At the request today of Carol Tilley <tilley@worldnet.att.net>
"You might do me a favor, and explain 'bathos' on-list."
What I really want to do is quote my favorite example, into which I will segue by means of the following:
In Tom Thumb the Great (1731), Fielding uses bathos for the purposes of satire, as when King Arthur observes the signs of love in his daughter:
"Your eyes spit fire, your cheeks grow red as beef."
Bathos [Greek, bathos, depth]. A ludicrous descent from grandiloquence to the commonplace as used by Horace:
“And thou, Dalhousie, the great god of war, Lieutenant-general to the earl of Mar.”

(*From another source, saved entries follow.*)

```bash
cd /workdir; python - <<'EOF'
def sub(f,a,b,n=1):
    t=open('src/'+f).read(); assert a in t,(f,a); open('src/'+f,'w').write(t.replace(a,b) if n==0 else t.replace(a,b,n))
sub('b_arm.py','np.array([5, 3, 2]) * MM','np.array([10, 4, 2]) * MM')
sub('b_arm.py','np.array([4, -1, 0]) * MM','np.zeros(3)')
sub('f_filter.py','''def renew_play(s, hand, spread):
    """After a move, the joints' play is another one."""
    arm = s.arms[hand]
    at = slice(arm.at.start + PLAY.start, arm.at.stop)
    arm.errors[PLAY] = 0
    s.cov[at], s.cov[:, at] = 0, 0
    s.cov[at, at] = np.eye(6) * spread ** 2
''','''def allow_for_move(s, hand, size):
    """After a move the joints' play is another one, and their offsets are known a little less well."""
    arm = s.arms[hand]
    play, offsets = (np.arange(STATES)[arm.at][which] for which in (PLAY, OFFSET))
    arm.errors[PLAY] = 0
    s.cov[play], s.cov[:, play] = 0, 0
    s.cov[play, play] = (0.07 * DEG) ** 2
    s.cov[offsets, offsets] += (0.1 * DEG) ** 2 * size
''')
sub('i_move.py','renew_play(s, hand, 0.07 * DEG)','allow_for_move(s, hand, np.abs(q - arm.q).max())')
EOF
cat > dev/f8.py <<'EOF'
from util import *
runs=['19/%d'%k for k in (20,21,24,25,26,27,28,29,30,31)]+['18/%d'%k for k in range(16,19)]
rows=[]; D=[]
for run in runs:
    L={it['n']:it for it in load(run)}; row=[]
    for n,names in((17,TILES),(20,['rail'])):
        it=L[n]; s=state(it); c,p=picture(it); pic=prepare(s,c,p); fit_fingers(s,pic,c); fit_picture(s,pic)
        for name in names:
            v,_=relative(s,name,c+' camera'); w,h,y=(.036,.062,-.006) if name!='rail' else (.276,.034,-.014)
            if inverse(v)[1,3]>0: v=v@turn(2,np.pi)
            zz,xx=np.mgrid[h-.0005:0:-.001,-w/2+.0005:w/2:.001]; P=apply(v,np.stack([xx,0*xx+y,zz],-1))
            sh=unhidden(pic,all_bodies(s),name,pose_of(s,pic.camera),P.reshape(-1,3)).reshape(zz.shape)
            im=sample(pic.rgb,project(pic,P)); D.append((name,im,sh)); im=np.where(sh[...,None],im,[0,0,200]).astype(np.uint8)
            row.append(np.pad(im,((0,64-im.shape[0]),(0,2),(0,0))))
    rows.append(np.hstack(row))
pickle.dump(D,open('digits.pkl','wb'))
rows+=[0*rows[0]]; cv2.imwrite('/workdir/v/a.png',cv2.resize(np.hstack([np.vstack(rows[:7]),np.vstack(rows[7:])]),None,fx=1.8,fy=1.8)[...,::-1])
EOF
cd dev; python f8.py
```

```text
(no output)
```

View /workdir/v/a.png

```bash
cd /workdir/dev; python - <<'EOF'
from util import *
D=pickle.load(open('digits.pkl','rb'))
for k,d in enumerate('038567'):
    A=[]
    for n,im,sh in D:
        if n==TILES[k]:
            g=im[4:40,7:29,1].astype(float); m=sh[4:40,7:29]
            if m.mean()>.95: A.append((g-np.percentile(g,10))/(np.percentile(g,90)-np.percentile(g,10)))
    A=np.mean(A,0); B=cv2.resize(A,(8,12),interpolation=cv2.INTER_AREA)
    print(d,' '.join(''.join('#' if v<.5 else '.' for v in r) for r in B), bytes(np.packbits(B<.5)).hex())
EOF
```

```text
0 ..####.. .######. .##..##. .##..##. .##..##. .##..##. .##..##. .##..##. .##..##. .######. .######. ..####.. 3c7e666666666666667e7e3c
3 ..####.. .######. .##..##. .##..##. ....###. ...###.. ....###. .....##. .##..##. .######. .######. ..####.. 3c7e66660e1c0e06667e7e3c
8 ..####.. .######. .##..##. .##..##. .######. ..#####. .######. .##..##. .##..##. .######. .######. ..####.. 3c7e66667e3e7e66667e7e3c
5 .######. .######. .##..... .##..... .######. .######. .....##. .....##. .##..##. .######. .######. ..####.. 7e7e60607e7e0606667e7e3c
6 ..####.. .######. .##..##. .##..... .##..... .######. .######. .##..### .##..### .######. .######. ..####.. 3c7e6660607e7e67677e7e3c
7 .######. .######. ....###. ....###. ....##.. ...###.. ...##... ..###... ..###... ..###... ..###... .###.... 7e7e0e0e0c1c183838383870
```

Bathos refers to the distancing effect that is often achieved in satires and mock epics when the reader sees a character or action ridiculed often through the yoking of epic style and trivial act. Pope's essay, On Bathos (1727), parodies Longinus' ancient Greek essay, On the Sublime, and makes fun of authors who, by similar unintended juxtaposition of high and low, end up sounding ridiculous, for example the modest request of two absent lovers
"Ye Gods! annihilate but Space and Time, And make two lovers happy."
But now for the Piece of Resistance. I refer "The Clouds" of Aristophanes [448-380 BC] in which my sublime Hero Socrates is subject to bathetic descensus:
DISCIPLE Not long ago a lizard caused him the loss of a sublime thought.
STREPSIADES In what way, please?
DISCIPLE One night, when he was studying the course of the moon and its revolutions and was gazing open-mouthed at the heavens, a lizard crapped upon him from the top of the roof.
STREPSIADES Then, woe to you! and who is this man suspended up in a basket?
DISCIPLE Socrates.
STREPSIADES Socrates! Oh! I pray you, call him right loudly for me.
DISCIPLE Call him yourself; I have no time to waste.
He departs. The machine swings in SOCRATES in a basket.
STREPSIADES Socrates! my little Socrates!
SOCRATES LOFTILY Mortal, what do you want with me?
STREPSIADES First, what are you doing up there? Tell me, I beseech you.
SOCRATES POMPOUSLY I am traversing the air and contemplating the sun.
STREPSIADES
Thus it's not on the solid ground, but from the height of this basket, that you slight the gods, if indeed....
SOCRATES
I have to suspend my brain and mingle the subtle essence of my mind with this air, which is of the like nature, in order clearly to penetrate the things of heaven. I should have discovered nothing, had I remained on the ground to consider from below the things that are above; for the earth by its force attracts the sap of the mind to itself. It's just the same with the watercress.
STREPSIADES
What? Does the mind attract the sap of the watercress? Ah! my dear little Socrates, come down to me! I have come to ask you for lessons.